Thursday, August 26, 2010

A day in the life: ethics from large and small animal vets

I had trouble choosing just one anecdote to relay from today’s lectures, so I’m going with two, and calling this “a day in the life” (of a third year vet student) rather than “veterinary fact of the day.”

Our large animal medicine and surgery lectures this morning were on oral and GI diseases in cows. Dr. Big (not his real name) started the GI lecture with an overview of the situation in which today’s dairy cow finds herself. He pointed out that ruminants made an interesting gamble a long time ago, relying on bacteria in their huge stomachs to convert their food into energy. Then man started selectively breeding them, and today’s dairy cow looks very different than she did even fifty years ago. A cow today might produce 150 lbs of milk a day during her peak lactation. “I bet half of you don’t even weigh that much,” he said. He went on to opine that almost every disease which we will be learning about during our five hours of GI lecture (not all of that was today!) is man made. “Put the cow on a pasture and she’ll live for 20 years with no problems. Put her in a dairy herd and ask for 150 lbs/day, and her mean life expectancy is 5 years.” (I found it interesting that he equated being on pasture with not producing milk. Every week at my local farmer’s market, I purchase yogurt made from milk from grass-fed dairy cows, out on pasture right here in Massachusetts.) He went on to suggest that we should all read The Omnivore’s Dilemma, which he felt was a very interesting book, “though I don’t think Pollan got it entirely right.”

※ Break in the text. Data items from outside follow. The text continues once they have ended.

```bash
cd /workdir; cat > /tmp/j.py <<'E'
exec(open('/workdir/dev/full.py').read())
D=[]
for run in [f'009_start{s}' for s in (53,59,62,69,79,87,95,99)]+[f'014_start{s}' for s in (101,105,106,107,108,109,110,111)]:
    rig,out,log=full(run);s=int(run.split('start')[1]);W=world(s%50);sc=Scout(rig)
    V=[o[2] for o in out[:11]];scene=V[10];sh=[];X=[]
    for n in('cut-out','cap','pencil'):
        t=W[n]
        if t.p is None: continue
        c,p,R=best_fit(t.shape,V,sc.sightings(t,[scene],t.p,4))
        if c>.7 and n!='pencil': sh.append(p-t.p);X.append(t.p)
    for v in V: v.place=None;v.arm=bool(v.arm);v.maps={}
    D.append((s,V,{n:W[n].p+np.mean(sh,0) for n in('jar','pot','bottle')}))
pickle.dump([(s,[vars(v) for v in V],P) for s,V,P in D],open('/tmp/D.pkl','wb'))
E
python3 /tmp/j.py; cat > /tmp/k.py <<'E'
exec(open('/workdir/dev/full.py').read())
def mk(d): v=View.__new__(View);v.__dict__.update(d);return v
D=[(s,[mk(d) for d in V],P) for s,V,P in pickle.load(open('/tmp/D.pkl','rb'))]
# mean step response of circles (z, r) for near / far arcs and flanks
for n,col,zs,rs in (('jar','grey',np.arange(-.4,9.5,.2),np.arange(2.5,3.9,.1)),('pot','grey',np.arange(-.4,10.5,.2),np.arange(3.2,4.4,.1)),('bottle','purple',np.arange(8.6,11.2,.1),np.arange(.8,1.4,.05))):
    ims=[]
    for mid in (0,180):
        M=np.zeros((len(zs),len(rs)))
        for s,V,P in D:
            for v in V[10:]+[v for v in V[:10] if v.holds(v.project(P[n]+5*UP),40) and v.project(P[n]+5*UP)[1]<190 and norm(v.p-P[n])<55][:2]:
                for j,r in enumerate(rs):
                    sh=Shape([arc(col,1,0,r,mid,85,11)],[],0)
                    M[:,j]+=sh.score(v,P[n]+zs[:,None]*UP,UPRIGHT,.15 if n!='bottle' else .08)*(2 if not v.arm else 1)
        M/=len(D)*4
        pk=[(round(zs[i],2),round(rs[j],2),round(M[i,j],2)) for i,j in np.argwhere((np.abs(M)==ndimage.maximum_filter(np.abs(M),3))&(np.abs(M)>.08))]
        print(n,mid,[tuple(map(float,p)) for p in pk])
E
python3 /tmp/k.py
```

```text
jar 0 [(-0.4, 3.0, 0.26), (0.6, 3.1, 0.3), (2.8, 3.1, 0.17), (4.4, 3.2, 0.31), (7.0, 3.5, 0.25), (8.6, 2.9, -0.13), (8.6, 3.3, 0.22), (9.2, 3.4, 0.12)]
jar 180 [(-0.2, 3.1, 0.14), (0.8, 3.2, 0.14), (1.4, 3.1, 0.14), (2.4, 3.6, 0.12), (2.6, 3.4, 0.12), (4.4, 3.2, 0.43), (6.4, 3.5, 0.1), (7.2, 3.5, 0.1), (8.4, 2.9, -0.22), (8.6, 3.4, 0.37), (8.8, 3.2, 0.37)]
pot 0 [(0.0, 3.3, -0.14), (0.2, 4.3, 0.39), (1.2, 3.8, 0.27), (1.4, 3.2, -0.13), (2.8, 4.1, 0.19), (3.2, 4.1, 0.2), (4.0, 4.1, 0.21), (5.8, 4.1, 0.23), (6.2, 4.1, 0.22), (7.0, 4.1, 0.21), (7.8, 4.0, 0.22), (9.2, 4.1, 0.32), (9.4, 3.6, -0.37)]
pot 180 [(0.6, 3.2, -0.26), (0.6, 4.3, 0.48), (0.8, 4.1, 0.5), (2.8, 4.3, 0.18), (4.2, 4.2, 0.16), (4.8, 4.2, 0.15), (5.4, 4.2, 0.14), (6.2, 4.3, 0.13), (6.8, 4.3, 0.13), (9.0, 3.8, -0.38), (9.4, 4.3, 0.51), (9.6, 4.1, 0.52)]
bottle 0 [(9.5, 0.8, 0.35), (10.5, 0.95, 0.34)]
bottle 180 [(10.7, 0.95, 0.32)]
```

I just get little hearts in my eyes when food animal vets talk like this. Cows should be on pasture! They get sick because of things we do! It is lovely to see people walking in the grey area between ignoring all welfare implications (“cows do just fine in open barns, they don’t need to be out on grass”) and ignoring the realities of the situation (“no one should ever drink milk because cows shouldn’t be raised the way they are”). Dr. Big thinks we can do better than we do, and he tries to make it happen, by teaching vet students and (I presume) by encouraging farmers to make changes where they can. Compare that to the lecture from the swine practitioner earlier this week, who felt that intensive farming of pigs was best for the pigs’ welfare.

From the other side of the fence, in anesthesia lecture we got a moment to think about the welfare of dogs. Dr. Bonne talked about managing brachycephalic (flat-faced) dogs when they recover from anesthesia. When a dog is under general anesthesia, it has an endotracheal tube (“trach tube”) put down its throat to help it breathe. Most dogs need to have the trach tube removed before they are fully awake. Not brachycephalics. Dr. Bonne showed us a photo of a bulldog: “Look, there he is, wide awake with the tube in, breathing wonderfully. They will do that for an hour or so.” Brachycephalics often have tracheas the width of a tomcat’s, just 5.5 mm in diameter. It is not really enough for them to breathe. When they wake up with a trach tube in, it may be the first time in their lives in which they can breathe easily. Dr. Bonne expounded: “Can you imagine, they must spend so much energy every day, just to breathe. They are perfectly happy with the trach tube in. You should leave it in until the last minute, until they are almost ready to walk out the door. Nobody else tolerates the tube the way that these dogs do.” To my mind, she didn’t go quite far enough — she didn’t ever suggest that perhaps brachycephalics should be bred with a little more care to whether or not they can breathe. But I still appreciated the rant, as far as it went.

What I did today: Two hours of small animal medicine and surgery lecture. Two hours of large animal medicine and surgery lecture. Lunch! (A meeting.) Two hours of anesthesia lecture. Home!